Thanksgiving: Don’t Brine Your Turkey at the Great Salt Lake

Thanksgiving: Don’t Brine Your Turkey at the Great Salt Lake
Thanksgiving: Don’t Brine Your Turkey at the Great Salt Lake

The secret to a tasty turkey at Thanksgiving is brining: but before this traditional holiday on Thursday, Americans were asked by the authorities not to carry out this gastronomic operation in the Great Salt Lake, in Utah.

Employees at this famous natural park in the American West found the carcass of a drifting poultry, which its owner apparently let escape while he was trying to tenderize it for the family feast.

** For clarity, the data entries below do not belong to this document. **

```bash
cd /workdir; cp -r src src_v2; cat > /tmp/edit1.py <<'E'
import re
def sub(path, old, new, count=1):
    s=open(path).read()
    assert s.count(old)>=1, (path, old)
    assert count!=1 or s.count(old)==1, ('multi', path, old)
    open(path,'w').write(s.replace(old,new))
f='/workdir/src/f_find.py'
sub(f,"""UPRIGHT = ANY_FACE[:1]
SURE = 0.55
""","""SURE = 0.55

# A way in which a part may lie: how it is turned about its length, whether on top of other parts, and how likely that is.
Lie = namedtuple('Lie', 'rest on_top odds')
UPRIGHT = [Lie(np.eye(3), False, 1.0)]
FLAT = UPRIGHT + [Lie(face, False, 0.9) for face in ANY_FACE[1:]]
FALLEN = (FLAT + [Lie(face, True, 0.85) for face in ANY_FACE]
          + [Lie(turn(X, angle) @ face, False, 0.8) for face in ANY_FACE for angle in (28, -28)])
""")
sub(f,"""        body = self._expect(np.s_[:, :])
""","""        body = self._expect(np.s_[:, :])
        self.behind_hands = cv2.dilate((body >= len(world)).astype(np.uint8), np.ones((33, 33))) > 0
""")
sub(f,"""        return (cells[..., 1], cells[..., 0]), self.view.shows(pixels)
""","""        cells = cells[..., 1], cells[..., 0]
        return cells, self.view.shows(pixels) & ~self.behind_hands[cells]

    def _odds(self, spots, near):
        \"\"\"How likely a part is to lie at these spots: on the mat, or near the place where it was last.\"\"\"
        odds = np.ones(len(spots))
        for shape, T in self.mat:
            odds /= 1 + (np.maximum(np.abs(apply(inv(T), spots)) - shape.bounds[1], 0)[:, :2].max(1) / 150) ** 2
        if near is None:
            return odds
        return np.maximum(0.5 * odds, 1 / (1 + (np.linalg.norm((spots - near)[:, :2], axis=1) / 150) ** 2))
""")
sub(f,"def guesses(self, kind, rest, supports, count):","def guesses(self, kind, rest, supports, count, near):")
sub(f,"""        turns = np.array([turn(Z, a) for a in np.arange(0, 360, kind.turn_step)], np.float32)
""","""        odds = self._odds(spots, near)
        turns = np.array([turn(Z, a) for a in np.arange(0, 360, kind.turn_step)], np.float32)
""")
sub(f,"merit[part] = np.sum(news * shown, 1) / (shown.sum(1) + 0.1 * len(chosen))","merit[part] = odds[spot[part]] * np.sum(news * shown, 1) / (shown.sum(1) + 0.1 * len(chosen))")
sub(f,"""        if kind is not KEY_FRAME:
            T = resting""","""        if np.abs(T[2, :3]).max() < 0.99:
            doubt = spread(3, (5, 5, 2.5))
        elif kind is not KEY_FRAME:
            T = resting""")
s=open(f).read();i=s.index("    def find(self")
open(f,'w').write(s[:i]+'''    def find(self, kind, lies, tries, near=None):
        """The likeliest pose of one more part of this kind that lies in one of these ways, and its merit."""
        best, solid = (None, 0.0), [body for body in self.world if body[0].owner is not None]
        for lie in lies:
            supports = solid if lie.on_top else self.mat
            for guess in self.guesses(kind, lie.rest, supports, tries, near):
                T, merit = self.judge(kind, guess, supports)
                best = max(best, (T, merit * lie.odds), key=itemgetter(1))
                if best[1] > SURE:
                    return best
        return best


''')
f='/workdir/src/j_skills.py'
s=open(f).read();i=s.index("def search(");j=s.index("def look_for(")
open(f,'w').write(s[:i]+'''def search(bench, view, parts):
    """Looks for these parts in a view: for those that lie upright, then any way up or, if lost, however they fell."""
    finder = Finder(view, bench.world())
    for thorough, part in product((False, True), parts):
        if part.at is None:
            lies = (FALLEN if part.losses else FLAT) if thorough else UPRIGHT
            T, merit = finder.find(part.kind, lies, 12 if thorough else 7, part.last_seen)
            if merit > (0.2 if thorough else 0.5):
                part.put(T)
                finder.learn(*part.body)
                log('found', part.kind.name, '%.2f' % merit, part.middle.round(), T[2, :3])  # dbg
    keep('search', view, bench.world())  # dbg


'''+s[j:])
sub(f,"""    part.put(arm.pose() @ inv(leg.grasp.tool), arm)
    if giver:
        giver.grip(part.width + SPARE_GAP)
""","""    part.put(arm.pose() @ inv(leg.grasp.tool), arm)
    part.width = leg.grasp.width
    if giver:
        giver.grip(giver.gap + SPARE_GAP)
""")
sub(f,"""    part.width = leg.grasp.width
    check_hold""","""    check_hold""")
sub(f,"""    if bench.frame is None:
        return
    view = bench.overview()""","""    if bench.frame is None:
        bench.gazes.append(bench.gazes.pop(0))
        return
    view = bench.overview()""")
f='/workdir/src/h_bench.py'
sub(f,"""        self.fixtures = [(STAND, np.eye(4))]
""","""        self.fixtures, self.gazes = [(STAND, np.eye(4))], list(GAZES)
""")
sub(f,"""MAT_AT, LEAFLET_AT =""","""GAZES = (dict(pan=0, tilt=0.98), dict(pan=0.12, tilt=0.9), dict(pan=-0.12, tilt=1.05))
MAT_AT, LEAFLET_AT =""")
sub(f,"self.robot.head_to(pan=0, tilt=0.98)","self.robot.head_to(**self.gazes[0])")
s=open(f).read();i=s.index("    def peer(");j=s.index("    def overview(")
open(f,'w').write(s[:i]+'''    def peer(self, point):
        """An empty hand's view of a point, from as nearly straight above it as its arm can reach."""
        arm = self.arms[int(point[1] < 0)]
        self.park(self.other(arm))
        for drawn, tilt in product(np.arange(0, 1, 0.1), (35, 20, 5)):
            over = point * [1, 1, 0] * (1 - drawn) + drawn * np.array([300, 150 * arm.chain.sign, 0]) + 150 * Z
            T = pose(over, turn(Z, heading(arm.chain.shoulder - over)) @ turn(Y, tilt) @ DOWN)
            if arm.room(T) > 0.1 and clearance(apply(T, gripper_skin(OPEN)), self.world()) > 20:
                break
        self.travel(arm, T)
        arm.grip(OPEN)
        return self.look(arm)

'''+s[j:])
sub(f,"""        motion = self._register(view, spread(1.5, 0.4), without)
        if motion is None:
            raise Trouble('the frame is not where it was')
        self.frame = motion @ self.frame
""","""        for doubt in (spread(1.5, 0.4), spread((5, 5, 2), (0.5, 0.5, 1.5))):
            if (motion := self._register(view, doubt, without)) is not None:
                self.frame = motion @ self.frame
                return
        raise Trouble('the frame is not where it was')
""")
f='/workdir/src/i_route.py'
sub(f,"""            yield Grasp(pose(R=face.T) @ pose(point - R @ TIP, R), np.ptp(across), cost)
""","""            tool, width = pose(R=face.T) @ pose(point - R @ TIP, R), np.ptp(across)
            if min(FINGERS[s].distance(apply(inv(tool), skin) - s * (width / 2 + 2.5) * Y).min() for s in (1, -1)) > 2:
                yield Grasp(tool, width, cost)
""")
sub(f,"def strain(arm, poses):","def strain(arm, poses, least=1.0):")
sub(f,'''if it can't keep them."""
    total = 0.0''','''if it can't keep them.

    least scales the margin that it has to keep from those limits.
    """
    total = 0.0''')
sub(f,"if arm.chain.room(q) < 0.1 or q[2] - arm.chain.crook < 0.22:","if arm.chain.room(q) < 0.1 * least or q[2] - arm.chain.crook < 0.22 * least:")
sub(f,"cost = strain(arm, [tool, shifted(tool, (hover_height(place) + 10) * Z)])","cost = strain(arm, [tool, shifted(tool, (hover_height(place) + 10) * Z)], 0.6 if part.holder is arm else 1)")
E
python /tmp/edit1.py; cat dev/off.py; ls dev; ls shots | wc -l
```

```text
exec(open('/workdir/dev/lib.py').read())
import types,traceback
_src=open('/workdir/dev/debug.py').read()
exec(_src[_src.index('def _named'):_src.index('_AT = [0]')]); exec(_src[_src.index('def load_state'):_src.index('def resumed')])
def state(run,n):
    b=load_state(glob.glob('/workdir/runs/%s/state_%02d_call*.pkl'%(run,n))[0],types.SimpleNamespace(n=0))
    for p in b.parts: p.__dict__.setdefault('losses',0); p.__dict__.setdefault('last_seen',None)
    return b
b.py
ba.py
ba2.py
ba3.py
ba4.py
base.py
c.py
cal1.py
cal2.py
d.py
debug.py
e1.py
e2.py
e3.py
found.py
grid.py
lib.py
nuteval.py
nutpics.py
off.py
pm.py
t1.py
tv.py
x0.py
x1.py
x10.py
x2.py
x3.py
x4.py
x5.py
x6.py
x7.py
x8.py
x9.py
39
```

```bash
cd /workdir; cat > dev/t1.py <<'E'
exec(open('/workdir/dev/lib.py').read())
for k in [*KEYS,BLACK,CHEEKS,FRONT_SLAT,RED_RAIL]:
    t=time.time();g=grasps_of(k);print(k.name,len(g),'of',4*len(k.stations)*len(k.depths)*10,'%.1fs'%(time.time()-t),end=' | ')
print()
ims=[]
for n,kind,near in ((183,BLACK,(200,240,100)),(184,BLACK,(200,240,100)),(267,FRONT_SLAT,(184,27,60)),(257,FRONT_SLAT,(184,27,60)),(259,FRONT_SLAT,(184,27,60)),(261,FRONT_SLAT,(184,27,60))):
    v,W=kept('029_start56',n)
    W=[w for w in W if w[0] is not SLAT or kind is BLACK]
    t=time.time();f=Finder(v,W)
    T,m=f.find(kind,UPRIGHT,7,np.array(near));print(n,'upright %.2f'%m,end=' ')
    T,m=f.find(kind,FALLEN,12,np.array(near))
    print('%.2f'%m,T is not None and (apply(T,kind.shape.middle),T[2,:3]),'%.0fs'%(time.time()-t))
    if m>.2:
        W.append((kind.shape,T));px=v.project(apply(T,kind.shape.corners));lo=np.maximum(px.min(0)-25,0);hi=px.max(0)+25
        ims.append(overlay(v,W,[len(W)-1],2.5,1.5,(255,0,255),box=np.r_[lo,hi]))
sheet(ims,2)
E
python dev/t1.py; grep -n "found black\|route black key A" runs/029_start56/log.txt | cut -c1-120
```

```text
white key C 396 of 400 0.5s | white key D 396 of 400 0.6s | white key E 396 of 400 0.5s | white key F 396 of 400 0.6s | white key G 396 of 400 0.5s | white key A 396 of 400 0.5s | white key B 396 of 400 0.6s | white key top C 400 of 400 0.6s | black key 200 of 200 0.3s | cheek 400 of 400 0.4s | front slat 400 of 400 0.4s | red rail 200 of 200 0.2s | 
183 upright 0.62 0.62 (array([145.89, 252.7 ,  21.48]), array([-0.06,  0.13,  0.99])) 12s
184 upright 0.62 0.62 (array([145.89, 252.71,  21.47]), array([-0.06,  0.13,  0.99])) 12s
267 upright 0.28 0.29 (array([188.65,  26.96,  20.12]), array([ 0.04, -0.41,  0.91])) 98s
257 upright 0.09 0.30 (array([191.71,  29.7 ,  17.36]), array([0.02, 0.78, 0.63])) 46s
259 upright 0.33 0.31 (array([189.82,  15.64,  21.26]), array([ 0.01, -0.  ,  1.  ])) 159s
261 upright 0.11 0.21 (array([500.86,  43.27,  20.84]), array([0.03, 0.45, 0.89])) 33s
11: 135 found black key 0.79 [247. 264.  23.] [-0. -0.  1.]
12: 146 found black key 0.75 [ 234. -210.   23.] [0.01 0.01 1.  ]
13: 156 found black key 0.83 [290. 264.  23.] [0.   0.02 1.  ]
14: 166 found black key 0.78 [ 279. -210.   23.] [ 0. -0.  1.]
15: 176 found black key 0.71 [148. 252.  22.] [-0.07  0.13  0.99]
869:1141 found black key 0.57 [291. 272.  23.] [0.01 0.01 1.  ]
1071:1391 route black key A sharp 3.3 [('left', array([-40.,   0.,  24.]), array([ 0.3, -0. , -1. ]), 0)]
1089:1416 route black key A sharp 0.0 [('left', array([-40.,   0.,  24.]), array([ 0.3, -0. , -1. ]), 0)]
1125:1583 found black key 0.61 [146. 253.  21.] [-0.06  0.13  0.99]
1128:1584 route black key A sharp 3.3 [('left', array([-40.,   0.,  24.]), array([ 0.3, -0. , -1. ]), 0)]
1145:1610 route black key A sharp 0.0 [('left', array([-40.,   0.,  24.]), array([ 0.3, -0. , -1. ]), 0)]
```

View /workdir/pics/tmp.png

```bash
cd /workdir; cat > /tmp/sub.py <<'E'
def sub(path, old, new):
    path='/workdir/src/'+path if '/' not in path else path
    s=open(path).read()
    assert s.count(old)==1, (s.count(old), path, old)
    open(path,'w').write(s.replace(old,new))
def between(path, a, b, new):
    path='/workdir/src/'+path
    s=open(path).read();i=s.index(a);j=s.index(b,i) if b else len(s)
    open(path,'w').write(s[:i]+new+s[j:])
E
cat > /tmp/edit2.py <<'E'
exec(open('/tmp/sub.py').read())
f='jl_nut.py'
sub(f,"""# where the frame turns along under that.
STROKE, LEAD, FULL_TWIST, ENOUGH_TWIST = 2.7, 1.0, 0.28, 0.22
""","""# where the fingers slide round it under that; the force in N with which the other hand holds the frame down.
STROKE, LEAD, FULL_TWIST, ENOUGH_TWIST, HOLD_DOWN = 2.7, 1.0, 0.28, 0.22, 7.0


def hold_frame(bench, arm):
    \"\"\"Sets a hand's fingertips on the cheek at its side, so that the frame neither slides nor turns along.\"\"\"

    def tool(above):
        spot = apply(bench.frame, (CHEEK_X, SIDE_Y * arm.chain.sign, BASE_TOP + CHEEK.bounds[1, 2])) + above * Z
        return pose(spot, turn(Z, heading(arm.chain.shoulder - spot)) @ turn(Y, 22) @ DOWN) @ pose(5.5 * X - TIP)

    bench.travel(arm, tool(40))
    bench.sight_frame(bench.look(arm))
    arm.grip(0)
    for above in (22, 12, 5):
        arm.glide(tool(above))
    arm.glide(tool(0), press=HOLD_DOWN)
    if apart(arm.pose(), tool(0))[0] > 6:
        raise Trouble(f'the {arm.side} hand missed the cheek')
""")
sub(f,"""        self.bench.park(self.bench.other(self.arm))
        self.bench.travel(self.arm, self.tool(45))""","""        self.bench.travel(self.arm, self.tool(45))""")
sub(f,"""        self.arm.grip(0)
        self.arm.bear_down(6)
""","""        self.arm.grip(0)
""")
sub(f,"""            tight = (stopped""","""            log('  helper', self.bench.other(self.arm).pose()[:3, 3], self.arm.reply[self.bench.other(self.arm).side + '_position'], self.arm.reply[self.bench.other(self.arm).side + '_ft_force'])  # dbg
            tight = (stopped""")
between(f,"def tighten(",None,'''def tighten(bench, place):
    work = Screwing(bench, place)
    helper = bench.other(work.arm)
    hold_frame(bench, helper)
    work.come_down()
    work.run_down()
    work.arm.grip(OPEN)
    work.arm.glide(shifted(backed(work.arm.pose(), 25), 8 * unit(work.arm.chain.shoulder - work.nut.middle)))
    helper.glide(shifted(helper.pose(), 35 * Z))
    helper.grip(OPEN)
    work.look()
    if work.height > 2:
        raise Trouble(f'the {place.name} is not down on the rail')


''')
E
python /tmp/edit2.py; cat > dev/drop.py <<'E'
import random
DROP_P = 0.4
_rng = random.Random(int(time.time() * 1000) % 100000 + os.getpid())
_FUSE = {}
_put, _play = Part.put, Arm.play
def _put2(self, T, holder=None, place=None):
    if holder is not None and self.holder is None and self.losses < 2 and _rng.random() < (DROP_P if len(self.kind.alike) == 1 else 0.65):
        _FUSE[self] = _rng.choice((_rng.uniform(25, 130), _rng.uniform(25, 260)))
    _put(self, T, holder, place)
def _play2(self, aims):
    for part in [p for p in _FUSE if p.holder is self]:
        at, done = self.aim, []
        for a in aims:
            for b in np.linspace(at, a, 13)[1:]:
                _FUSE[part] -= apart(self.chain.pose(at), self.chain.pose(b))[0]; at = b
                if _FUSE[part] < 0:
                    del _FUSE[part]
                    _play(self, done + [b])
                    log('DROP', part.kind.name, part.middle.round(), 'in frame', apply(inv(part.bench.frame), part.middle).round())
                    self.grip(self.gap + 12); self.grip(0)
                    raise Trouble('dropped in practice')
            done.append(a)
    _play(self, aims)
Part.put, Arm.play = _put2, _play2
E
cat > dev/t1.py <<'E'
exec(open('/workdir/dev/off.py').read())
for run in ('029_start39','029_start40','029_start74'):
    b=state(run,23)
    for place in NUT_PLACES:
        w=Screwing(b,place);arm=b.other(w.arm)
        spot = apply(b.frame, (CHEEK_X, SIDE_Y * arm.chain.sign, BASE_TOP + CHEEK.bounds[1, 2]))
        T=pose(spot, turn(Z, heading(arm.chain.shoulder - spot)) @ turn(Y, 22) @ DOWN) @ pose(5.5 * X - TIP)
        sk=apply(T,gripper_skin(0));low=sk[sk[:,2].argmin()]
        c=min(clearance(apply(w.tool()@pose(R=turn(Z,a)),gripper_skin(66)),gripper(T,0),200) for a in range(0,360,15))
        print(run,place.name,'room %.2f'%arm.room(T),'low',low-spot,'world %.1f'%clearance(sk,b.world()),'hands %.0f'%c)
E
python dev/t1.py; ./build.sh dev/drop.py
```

“Here’s your annual reminder not to use the Great Salt Lake to brine your turkey,” park officials quipped on social media this week, posting a photo of a still-wrapped bird coated in grass and mud . Brining involves soaking the turkey in a salt water solution with different herbs and spices before cooking so that it is nice and tender and full of flavor.

This operation, similar to a marinade, takes on an almost sacred character during Thanksgiving, where the meal shared with family by the vast majority of Americans is even more anticipated than that of Christmas. But the salinity of the Great Salt Lake “is too high for good brine,” park authorities insisted.

“The waves can be very strong,” they added, “and there is a good chance you will lose the whole turkey, like this person.” The Great Salt Lake is one of the largest lakes on the planet. Its water is so salty that many tourists come to float there effortlessly, like in the Dead Sea.

In forty years, it has lost two thirds of its surface area, the victim of an agricultural sector and a mining industry that consume too much water, and of global warming which reduces the flow of the rivers supplying it. The lake reached a historic low level in 2022, after years of drought. The water then became so salty that the brine shrimp, an important source of income for the local economy, began to die. If it were to disappear, the neighboring city of Salt Lake City would become unlivable, because the lake bed contains arsenic and toxic heavy metals, which contaminate the atmosphere during dust storms.